Cumulates can be subdivided on the basis of the proportion of cumulate crystals relative to crystals formed from the trapped intercumulus liquid (Hall, 1996).

Adcumulates comprise >95% cumulate crystals.
Mesocumulates have 95-85% cumulate crystals.
Orthocumulates consist of <85% cumulus crystals.

Magmatic Layering

Many mafic and ultramafic exhibit igneous layering. In its most obvious form, layering means the upward repetition of planar or shallow trough-shaped layers (centimetres to metres thick) that differ in relative mineral proportions (modal composition). This can vary from a simple succession of thin bands richer in ferromagnesian minerals to layers that are beautifully internally graded, from melanocratic at the base of each layer to mesocratic or leucocratic at the top, either stacked directly upon each other or interspersed with homogeneous layers.

To form such layers in a plutonic rock requires some kind of crystal-sorting process to have operated during crystallization and deposition. Usually the ferromagnesian minerals have accumulated preferentially at the base of each layer in whereas felsic minerals are concentrated at the top. Analysis of a cumulate rock, unlike a volcanic rock, does not accurately record the composition of the melt from which it crystallized; only at a chilled margin, where cool wall - rocks have quenched the melt too rapidly for any accumulation to occur, can an estimate be made (not always reliably) of the initial melt or magma composition. Whereas in a volcanic rock mineralogy is dictated by melt composition, the reverse is true in a cumulate rock: its chemical composition depends primarily on the minerals it contains and the proportions in which they happen to be have accumulated.

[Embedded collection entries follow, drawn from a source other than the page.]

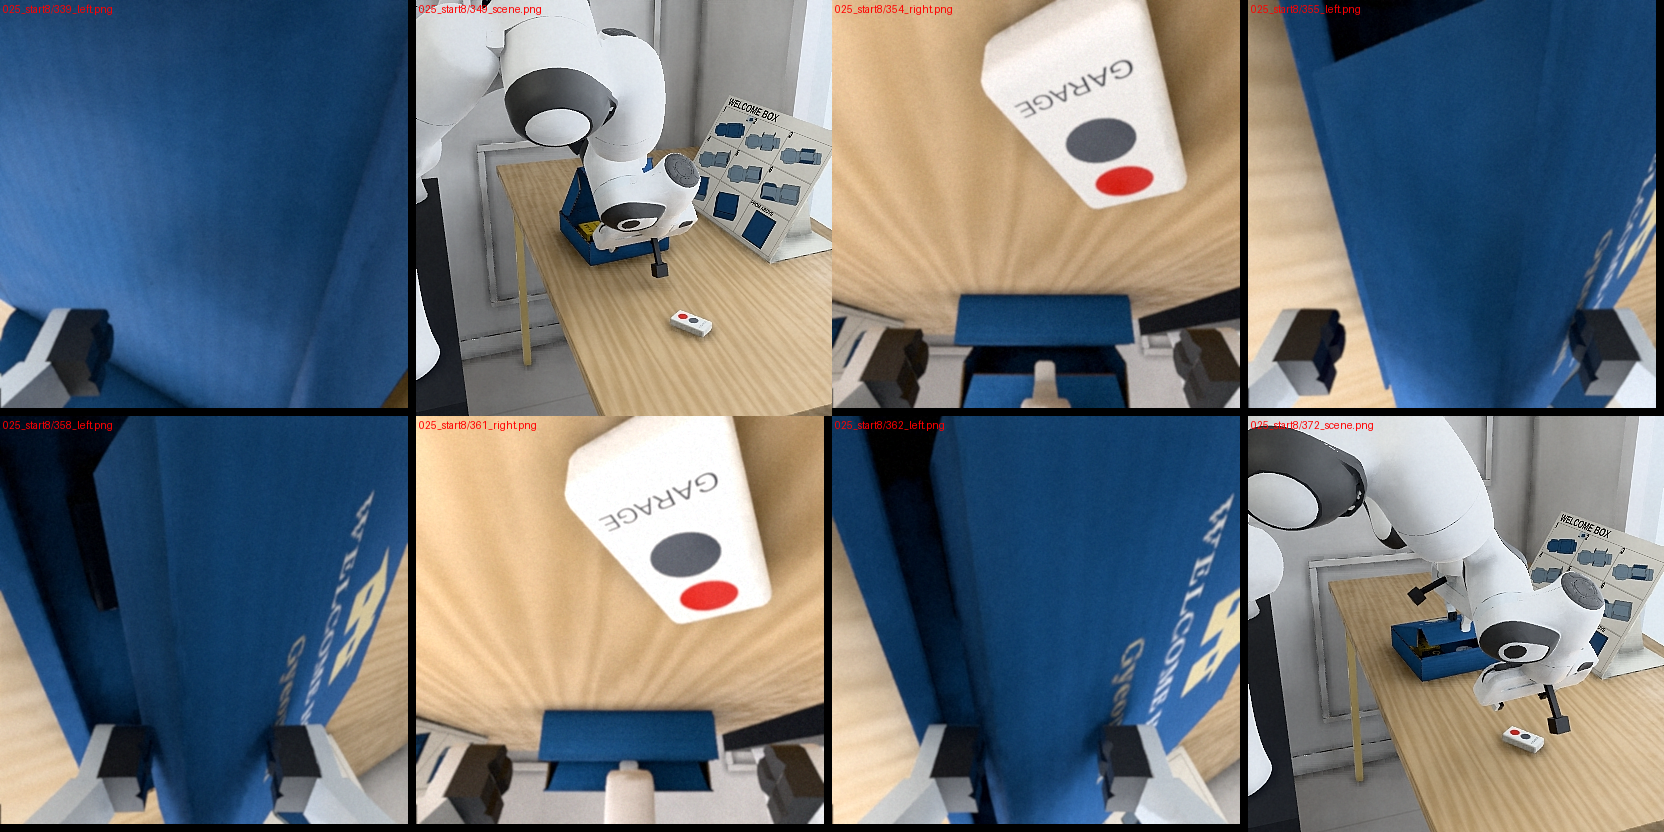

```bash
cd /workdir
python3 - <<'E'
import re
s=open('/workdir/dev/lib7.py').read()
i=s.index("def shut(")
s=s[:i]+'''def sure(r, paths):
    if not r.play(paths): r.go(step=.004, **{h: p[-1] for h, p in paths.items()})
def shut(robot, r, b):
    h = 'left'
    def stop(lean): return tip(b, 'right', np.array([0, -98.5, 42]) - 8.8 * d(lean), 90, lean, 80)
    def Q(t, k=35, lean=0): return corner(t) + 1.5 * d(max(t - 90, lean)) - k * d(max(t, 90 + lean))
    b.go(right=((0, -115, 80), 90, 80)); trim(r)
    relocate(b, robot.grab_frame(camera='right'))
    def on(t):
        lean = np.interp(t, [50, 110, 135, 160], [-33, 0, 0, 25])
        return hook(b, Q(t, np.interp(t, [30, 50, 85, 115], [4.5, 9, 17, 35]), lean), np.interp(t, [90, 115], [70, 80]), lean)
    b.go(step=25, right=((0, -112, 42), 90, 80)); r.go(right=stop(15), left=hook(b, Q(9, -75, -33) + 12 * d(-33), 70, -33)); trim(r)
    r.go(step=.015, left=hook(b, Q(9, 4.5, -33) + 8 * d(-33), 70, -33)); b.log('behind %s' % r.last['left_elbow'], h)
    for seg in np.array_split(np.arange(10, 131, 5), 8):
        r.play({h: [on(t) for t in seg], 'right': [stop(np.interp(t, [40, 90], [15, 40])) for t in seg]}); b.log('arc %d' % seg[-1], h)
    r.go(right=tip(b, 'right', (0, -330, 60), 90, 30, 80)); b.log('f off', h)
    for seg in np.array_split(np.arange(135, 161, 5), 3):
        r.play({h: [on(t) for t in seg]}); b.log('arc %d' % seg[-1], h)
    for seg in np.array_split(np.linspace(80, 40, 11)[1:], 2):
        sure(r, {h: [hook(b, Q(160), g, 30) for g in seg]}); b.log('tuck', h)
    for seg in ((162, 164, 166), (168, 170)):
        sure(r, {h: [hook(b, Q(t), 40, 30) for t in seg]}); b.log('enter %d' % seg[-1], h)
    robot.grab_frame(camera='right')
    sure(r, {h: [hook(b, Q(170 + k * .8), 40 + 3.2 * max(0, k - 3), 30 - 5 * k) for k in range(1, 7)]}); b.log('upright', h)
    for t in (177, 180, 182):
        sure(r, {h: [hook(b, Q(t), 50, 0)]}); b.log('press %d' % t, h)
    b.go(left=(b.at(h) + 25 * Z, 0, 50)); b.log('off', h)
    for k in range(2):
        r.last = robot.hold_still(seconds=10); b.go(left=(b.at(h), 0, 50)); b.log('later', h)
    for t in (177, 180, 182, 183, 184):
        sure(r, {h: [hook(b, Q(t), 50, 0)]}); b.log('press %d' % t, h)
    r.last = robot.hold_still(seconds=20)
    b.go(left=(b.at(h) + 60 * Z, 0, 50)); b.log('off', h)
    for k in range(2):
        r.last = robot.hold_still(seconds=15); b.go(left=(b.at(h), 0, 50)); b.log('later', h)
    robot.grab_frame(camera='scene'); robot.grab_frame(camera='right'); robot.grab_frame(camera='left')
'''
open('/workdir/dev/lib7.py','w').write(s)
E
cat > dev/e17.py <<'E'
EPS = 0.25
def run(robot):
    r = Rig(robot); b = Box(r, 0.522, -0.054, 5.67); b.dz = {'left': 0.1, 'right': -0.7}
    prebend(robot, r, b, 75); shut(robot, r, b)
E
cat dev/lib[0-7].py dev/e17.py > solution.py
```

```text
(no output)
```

When describing layered intrusions, petrologists distinguish seven types of igneous layering:

Uniform layering: Each layer is mineralogically and texturally homogeneous.
Modal layering: layering defined by smooth and gradual variations in the modal abundances of the cumulus minerals which are commonly plagioclase and pyroxene (norites and gabbronorites) or plagioclase and olivine (troctolites).
Phase layering: layering defined by the appearance or disappearance of cumulus minerals in the crystallization sequence.
Cryptic layering: Systematic variation in the chemical composition of cumulus minerals (pyroxenes, olivines, plagioclase feldspars) with stratigraphic height in a layered sequence.
Rhythmic layering: Layering pattern is repeated. Macrorhythmic layering: individual layers are several meters thick. Microrhythmic layering, layers are a few cm thick.
Size graded layering: Smooth and gradual variations in the grain sizes of cumulus minerals. This type of layering is not common, except in the Duke Island Intrusion.
Intermittent layering: A common type consists of rhythmically graded layers interlayered with uniform layers.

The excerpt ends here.